Some days ago I posted David Terrars keynote slides about community building in the Enterprise at the enterprise 2 open blog.

Being the community manager for the E2.0 SUMMIT I am perfectly fine when you click on through and continue there, all the while my posts are spliced into the regular frogpond feed too.

Whatever, I wanted to expand into something David mentioned in his talk – a video of Cisco’s John Chambers and see where it gets me. Interesting hooks make me follow trails (plus I have observed Cisco moves and Chamber’s video already before, see below for some pointers to past posts and there was this neat article about Cisco in Fast Company too) so the tagline “shifting from command and control management to collaboration and teamwork” made me investigate.

Let’s start with the Harvard Business School video of John Chambers David mentions (seen also at Oliver Marks):

[…] he envisions a Web 2.0 premised on collaboration and social networking that will similarly transfigure all business life. Since 2001, he’s been positioning Cisco to catch this massive market transition, and indeed, is “betting the company’s future on it.”

[…] Web 2.0 will also bring “effective collaboration,” by which Chambers means network-enabled visual tools, which will make “working together for a common goal truly possible.” Expect much faster business processes and revved up productivity, says Chambers.

Sounds much like an argument for “improving collaborative performance”, heh? Yes, but democratizing decision making by using Enterprise 2.0 technologies (eating dog food and walking the talk, you know …), pursuing a vision of a more innovative and competitive company, of future work styles – that’s the success story and archetypical vision that keeps me and others in the surrounding Enterprise 2.0 consulting space motivated.

See also this video from a presentation and Q&A he carried out at the MIT Sloan School of Management:

Based on Cisco’s own experience in the past several years, organizations will [need to] completely restructure around these new capabilities. Indeed, he offers up his company as a paradigm of this vision. Once a hierarchical, command and control-based organization, Cisco is now much flatter, a company running “off of social networking groups.” Councils with cross-functional responsibilities suggest and take on many more projects (from emerging markets, to video, and smart grid boards); from one to two major ventures per year, to this year’s 26 launches. The next generation company is “built around the visual.” Cisco employees do non-stop teleconferencing with collaborators around the world. The company hosts 2500 such virtual meetings per week. It also employs Webex, Wikis and blogging to move work along.

With this kind of communication and carefully managed process to match, “operations can be turned on a head,” says Chambers. It’s the recipe for market-dominating speed and scale. Chambers is “loading the pipeline” with projects that assume other companies will want what Cisco has and makes. “If we’re right, we’re developing a huge wave of revenue opportunity.” Perhaps this is one reason why he’s “an optimist on global productivity, global economy and our ability to handle the challenges.”
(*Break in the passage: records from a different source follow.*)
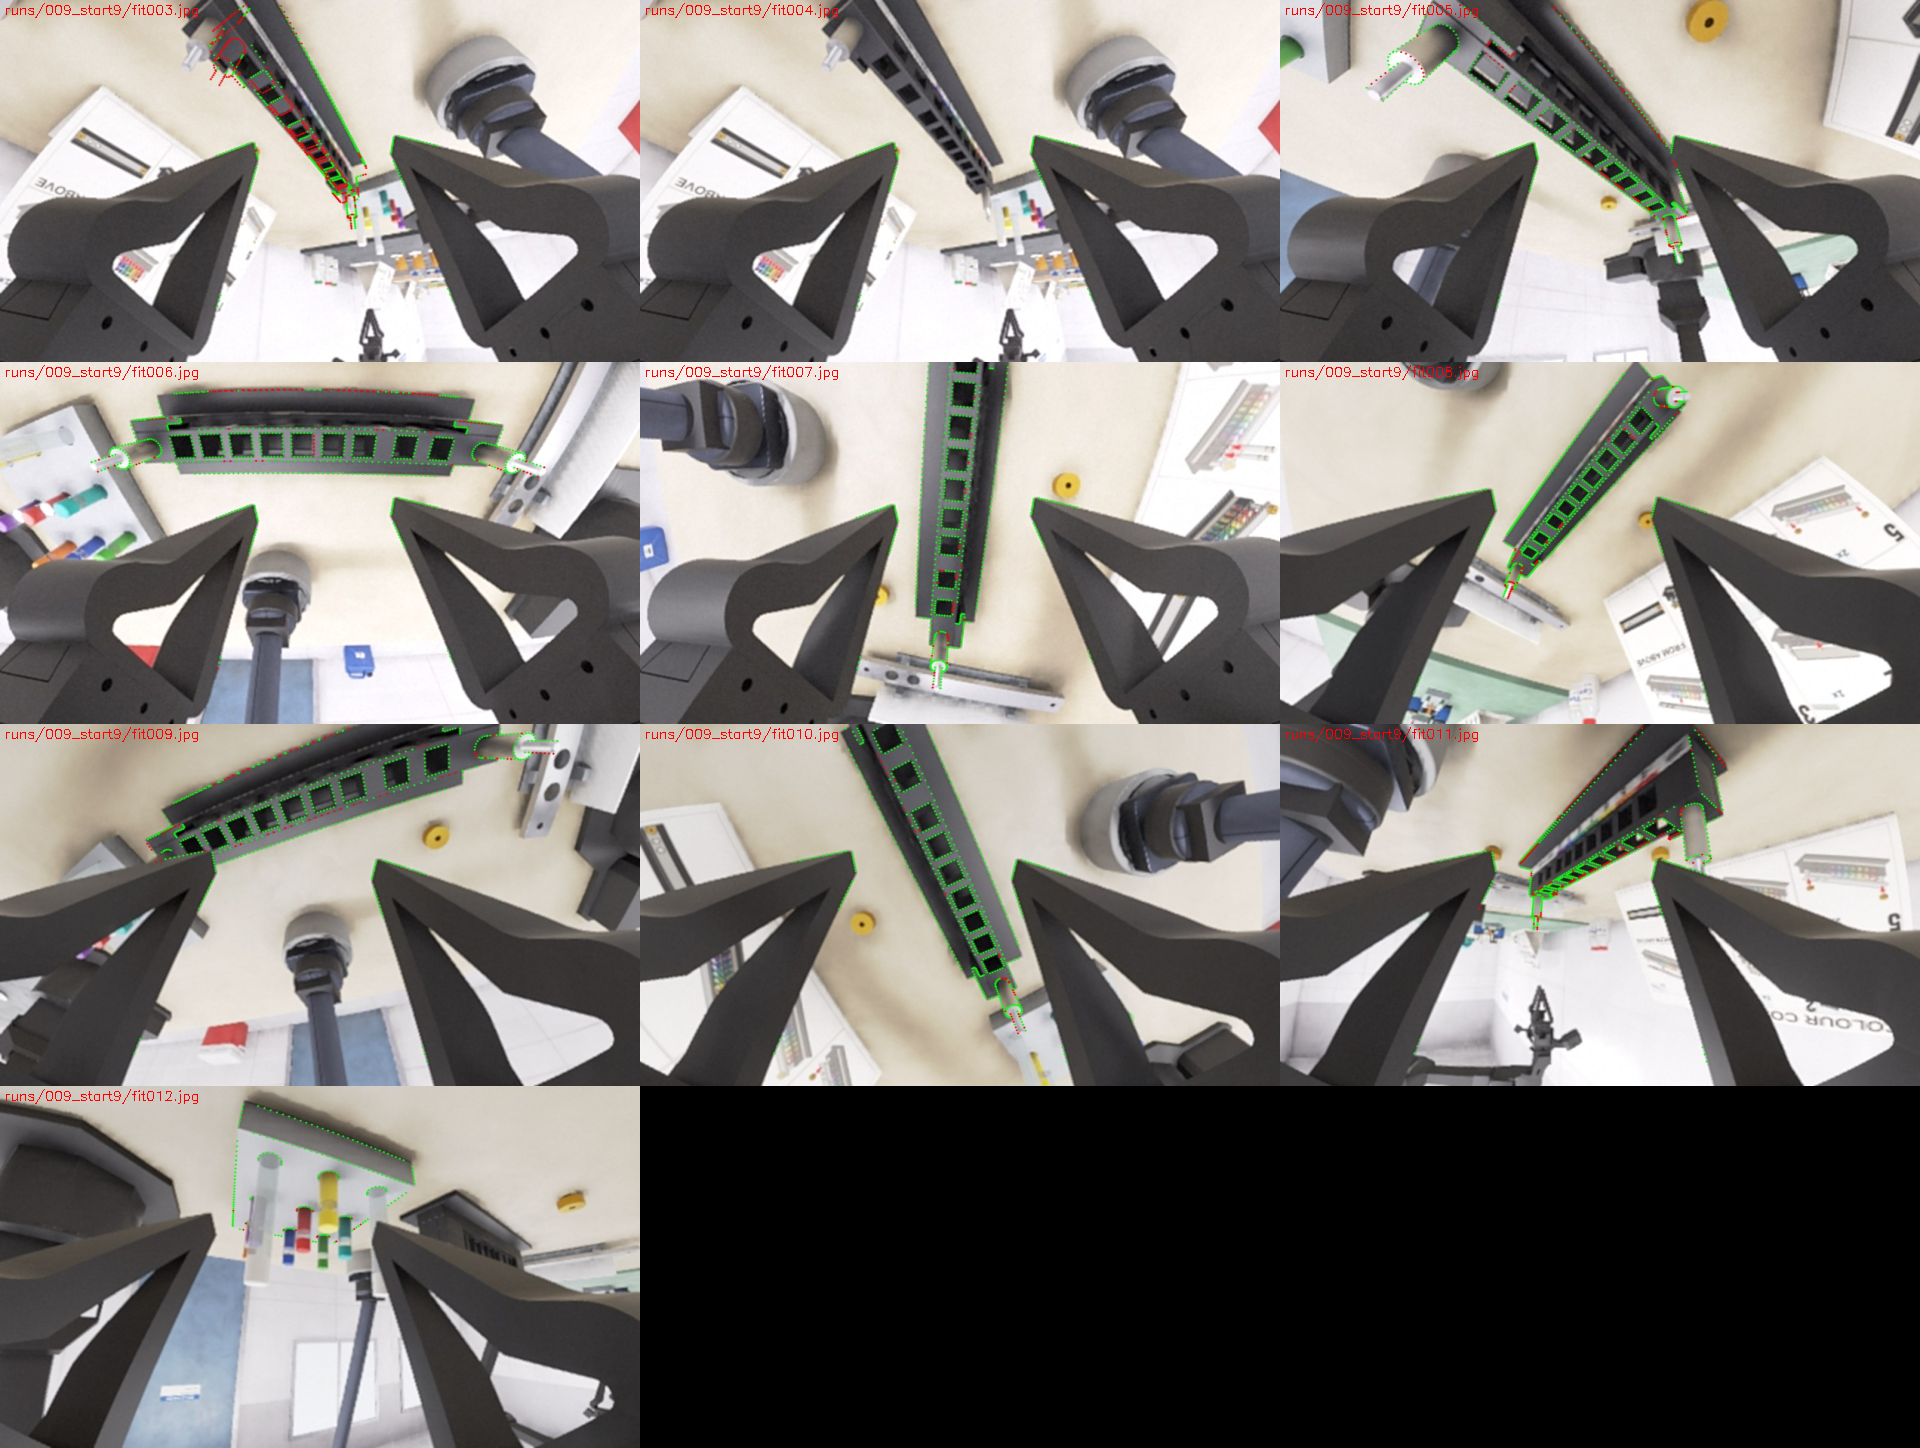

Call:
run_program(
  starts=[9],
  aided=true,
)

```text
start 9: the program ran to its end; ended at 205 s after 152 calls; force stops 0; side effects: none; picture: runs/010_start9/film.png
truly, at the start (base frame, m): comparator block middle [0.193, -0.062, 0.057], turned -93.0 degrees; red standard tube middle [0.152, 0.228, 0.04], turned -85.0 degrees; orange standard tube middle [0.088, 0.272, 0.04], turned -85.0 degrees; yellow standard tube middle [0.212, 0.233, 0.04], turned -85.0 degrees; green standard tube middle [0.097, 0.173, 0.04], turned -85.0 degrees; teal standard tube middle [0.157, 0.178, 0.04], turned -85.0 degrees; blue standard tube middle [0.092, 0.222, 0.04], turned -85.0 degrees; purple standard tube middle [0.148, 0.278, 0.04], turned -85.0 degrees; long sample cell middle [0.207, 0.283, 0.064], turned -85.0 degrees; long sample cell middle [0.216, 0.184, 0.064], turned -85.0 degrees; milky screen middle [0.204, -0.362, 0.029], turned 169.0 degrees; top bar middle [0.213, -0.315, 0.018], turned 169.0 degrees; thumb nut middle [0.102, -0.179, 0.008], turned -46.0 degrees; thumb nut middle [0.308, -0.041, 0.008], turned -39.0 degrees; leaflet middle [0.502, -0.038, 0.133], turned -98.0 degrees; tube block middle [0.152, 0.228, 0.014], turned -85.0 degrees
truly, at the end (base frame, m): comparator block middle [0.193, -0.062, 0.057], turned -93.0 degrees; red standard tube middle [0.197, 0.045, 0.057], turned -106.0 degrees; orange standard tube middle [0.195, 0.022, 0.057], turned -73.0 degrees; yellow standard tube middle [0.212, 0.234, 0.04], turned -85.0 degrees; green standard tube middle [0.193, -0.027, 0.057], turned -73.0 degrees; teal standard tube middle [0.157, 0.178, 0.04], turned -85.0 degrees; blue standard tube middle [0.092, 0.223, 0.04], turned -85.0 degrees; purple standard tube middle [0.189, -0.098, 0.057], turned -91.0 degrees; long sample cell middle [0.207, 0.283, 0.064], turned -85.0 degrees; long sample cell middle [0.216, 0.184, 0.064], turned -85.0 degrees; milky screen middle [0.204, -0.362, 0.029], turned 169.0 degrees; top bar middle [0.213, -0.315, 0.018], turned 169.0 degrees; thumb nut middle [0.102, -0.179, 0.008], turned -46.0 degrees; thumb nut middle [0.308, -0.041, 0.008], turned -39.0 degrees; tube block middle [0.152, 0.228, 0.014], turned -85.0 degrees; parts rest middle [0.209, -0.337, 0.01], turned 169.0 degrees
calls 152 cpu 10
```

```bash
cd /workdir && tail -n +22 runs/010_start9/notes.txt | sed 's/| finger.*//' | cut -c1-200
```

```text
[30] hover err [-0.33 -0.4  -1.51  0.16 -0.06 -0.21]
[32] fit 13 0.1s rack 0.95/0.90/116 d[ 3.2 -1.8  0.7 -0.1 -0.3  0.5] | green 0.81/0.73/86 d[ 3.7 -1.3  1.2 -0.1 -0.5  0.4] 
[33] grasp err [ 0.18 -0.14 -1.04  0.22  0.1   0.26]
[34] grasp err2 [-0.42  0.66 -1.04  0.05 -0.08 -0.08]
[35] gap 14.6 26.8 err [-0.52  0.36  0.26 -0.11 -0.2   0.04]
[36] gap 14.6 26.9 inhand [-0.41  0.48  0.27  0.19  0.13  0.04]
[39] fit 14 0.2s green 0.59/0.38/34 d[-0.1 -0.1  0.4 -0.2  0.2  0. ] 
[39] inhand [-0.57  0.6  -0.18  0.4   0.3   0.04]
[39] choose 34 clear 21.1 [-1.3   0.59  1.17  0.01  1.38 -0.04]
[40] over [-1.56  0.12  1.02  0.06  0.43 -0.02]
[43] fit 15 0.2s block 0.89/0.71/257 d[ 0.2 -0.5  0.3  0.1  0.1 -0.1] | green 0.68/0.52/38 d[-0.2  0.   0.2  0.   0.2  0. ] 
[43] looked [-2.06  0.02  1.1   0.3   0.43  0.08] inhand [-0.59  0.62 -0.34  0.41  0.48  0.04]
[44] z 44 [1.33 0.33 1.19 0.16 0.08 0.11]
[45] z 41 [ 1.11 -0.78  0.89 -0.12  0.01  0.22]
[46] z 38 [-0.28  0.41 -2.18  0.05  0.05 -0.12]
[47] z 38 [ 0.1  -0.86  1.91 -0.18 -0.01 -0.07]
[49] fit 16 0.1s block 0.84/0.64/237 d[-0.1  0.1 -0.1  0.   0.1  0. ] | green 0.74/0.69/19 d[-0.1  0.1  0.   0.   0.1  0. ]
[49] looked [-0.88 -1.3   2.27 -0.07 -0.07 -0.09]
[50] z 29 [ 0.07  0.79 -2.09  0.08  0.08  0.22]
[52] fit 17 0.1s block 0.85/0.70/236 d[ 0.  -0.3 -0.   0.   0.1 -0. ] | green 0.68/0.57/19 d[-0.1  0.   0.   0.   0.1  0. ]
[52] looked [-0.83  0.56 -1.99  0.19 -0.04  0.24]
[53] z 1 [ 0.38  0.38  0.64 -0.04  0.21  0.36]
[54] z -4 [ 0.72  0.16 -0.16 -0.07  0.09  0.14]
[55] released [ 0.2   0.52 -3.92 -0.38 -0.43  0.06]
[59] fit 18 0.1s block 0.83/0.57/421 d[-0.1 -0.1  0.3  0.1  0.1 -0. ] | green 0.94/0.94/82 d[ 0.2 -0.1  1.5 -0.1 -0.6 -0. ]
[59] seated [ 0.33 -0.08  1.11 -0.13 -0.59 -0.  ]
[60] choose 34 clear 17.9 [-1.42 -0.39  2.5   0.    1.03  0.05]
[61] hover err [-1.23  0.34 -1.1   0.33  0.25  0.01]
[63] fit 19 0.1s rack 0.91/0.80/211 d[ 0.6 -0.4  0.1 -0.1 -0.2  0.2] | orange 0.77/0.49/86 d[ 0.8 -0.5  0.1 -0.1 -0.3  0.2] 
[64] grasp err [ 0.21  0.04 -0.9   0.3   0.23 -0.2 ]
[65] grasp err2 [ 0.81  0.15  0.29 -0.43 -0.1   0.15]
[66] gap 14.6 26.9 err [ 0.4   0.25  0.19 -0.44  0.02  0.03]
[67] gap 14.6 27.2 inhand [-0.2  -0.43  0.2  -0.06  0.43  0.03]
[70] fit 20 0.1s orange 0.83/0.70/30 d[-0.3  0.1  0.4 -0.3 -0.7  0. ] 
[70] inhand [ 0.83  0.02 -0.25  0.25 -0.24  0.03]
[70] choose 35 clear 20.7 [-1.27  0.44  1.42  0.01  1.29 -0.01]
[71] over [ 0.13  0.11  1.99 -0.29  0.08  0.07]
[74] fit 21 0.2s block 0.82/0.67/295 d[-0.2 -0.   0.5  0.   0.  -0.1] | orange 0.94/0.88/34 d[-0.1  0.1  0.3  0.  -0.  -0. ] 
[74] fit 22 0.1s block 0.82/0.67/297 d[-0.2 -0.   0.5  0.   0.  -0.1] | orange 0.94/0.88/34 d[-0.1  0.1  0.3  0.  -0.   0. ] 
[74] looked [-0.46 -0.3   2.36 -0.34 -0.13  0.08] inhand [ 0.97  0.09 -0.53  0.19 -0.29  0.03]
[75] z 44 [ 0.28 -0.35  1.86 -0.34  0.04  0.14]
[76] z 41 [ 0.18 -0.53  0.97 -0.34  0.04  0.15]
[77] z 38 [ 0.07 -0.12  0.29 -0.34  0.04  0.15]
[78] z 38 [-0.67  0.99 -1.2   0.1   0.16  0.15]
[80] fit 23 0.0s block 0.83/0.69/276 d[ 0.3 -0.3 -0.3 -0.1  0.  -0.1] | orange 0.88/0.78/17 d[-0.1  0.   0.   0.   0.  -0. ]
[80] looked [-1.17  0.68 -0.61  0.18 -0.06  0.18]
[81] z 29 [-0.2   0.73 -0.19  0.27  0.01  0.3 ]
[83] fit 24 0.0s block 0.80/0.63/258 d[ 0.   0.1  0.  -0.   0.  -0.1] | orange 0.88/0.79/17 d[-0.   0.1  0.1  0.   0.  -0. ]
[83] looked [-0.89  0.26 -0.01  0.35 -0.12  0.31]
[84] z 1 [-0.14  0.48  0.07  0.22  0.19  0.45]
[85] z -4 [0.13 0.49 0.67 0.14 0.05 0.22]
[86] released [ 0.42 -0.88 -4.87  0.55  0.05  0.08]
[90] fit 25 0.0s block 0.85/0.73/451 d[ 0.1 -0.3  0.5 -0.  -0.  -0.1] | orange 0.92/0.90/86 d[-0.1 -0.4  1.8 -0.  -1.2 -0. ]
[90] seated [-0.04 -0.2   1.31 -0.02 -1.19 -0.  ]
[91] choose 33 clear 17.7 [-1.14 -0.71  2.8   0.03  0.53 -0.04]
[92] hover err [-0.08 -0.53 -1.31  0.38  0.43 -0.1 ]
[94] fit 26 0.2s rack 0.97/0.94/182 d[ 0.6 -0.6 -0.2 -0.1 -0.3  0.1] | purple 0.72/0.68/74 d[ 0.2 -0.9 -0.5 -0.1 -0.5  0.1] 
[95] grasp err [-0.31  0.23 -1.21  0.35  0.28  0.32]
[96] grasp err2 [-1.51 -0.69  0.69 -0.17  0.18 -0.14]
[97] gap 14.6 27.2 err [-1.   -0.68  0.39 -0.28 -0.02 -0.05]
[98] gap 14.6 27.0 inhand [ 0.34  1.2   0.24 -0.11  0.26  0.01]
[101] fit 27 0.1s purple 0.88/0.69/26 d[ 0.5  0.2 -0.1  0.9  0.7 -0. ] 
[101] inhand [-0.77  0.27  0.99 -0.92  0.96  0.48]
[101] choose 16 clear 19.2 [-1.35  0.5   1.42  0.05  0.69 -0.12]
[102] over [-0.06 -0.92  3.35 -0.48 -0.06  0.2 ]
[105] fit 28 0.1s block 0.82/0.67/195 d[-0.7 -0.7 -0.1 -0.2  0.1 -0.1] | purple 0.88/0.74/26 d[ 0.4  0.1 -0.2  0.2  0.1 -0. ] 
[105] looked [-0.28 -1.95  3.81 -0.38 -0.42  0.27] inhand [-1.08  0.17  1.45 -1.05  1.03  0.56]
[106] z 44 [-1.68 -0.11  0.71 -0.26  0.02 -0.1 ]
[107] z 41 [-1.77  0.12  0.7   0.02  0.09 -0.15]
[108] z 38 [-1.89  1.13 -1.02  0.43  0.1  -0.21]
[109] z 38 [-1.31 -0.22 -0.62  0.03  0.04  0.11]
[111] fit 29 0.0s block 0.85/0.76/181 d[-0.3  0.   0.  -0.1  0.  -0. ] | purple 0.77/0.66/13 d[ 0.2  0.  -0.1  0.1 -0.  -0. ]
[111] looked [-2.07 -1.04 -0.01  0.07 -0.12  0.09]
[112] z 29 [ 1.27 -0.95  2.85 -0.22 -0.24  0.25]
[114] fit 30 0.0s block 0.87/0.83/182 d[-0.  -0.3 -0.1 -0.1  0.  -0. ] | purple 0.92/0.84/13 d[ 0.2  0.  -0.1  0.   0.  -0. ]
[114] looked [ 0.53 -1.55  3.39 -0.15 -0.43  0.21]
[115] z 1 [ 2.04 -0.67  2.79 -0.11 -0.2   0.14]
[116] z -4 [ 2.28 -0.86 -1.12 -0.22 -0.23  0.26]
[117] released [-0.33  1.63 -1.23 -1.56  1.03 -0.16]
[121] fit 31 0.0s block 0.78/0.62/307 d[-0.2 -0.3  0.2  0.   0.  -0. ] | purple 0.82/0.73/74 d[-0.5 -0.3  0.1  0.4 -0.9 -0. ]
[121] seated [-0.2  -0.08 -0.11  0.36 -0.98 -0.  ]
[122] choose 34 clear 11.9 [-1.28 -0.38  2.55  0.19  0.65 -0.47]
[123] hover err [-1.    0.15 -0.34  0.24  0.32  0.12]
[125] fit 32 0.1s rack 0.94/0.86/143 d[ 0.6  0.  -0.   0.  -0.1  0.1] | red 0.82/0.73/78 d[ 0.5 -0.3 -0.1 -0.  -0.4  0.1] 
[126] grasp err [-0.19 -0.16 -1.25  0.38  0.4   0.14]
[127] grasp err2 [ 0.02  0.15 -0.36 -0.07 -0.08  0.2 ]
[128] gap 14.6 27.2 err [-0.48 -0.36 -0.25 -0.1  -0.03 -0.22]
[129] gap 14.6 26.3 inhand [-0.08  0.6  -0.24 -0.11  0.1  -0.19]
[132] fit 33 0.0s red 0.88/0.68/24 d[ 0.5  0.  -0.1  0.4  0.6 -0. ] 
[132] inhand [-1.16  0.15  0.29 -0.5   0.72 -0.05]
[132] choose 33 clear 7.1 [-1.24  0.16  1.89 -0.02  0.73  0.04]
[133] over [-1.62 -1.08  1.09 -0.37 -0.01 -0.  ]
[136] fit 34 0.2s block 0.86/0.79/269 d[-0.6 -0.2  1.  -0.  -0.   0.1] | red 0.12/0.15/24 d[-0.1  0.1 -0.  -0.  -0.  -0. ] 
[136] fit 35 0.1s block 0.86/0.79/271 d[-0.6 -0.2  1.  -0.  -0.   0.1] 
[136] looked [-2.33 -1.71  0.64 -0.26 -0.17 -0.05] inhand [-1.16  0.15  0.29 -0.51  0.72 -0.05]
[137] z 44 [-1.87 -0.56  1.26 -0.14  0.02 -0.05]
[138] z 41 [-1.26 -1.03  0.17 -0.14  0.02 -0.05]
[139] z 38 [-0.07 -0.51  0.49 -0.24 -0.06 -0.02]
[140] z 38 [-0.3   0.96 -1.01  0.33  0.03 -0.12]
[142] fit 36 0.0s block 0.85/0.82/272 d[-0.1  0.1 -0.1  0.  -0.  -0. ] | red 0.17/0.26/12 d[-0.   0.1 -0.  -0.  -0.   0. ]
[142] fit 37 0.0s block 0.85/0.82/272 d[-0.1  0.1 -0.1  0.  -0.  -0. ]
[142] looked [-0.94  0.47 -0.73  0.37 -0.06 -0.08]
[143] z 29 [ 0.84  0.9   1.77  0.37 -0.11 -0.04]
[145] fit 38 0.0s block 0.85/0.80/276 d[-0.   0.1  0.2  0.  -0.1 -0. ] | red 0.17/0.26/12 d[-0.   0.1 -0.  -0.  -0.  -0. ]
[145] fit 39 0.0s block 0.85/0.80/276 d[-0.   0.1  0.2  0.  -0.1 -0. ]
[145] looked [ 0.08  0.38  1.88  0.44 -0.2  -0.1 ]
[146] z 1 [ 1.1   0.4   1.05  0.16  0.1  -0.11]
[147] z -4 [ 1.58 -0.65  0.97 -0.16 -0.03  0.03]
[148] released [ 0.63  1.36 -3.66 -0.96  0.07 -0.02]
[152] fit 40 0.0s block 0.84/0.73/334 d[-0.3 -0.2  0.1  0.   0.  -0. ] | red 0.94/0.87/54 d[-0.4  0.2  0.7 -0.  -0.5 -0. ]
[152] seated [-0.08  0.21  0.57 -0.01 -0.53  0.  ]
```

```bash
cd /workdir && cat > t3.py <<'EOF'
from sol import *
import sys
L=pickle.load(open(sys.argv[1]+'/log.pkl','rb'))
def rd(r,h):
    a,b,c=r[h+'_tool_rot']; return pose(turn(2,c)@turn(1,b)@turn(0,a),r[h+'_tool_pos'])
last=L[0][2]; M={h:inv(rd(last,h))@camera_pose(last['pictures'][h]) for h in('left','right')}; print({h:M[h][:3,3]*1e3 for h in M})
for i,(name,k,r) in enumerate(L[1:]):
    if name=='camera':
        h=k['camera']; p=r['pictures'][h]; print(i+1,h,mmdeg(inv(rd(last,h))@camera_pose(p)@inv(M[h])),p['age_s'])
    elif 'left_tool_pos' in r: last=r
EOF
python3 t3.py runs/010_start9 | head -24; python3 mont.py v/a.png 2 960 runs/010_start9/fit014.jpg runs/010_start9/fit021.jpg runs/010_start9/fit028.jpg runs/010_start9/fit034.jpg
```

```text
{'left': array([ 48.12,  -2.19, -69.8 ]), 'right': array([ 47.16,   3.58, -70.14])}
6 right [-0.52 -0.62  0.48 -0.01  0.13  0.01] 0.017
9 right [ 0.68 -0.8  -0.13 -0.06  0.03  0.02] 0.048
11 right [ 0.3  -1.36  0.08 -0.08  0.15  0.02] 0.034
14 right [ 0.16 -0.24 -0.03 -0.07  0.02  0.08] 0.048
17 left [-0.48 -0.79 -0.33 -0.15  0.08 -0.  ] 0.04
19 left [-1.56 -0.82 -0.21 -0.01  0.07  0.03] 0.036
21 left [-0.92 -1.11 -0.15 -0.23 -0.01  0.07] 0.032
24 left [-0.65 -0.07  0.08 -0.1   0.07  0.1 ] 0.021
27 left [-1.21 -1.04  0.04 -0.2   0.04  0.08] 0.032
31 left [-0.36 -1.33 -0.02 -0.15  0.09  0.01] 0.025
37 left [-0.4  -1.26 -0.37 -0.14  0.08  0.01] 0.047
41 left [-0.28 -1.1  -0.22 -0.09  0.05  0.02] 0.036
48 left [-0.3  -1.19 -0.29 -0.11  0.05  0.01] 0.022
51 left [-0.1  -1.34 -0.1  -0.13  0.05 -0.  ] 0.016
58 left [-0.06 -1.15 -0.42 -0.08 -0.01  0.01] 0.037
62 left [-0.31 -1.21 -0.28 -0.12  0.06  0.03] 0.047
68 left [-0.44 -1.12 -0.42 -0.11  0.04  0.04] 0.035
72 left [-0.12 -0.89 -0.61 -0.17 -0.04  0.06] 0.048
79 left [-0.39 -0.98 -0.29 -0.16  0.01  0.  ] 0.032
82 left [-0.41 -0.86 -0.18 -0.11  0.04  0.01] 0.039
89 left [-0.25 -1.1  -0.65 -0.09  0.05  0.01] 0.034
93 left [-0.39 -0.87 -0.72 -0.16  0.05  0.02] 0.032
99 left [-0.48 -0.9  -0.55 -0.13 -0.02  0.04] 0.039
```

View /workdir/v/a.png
That’s the thing: Enterprise 2.0 can be a way for speed and scale, both depending on and promoting changed decision making processes (“Web 2.0 changing decision making processes within organizations“):

[…] Chambers emphasized that social networks are changing businesses making them less hierarchical and more network oriented.

[…] decision making can be accelerated (and be more distributed, democratized, deconstructed, diversified, …). In fact, the main change effect is not acceleration (but the change effects in brackets …)

Repeat with me: the main change effect is not accelerationbut we may be tempted to measure this first in our efforts to calculate ROIs.

Moreover, with the Cisco focus on video and teleconferencing I am not convinced, see what I blogged about another speech of Chambers in May 2007, noting that

[…] Intel [is] calling for businesses to increase knowledge worker productivity by implementing Web 2.0 social software but also by fostering mashups and virtual conferencing.

[…] I am reserved whether video is really the killer application among the collaboration tools. Requiring synchronous presence of distributed collaborators is both costly and unnecessary most of the time (think more meetings …) whereas tools for virtual distributed collaboration like wikis are a low-cost approach that can be tailored to the actual needs (think more flexibility and serendipidity …).

So my observation that Cisco might not be much of a role model (and that results may vary …), especially when naively imitating Ciscos approaches:

[…] social networking in the enterprise is not “easy”. One reason is that this is not a technology problem (with some kind of tech answer), but a people problem. Supplementing organizational hierarchies and “command and control” decision structures with free-form collaboration and teamwork approaches needs some serious thinking before “kicking-off these projects”, taking into account that this calls for broad implementation approaches, lead and energized by skillful managers, and more …

Anyway, I ended on a very positive note (that now, in 2009, may finally hit it big time):

[when] we employ freeform social software and enterprise 2.0 concepts we can ease implementation, like when we leverage bottom-up mechanisms that are already in place, and allow for the emergence of usage and networking patterns that reflect and support the actual informal networks that exist in the organization anyway.

Social software may enter the corporate world quite naturally in the end …

What do you think? Have we seen a sort of tipping point now that McKinsey has published yet another piece?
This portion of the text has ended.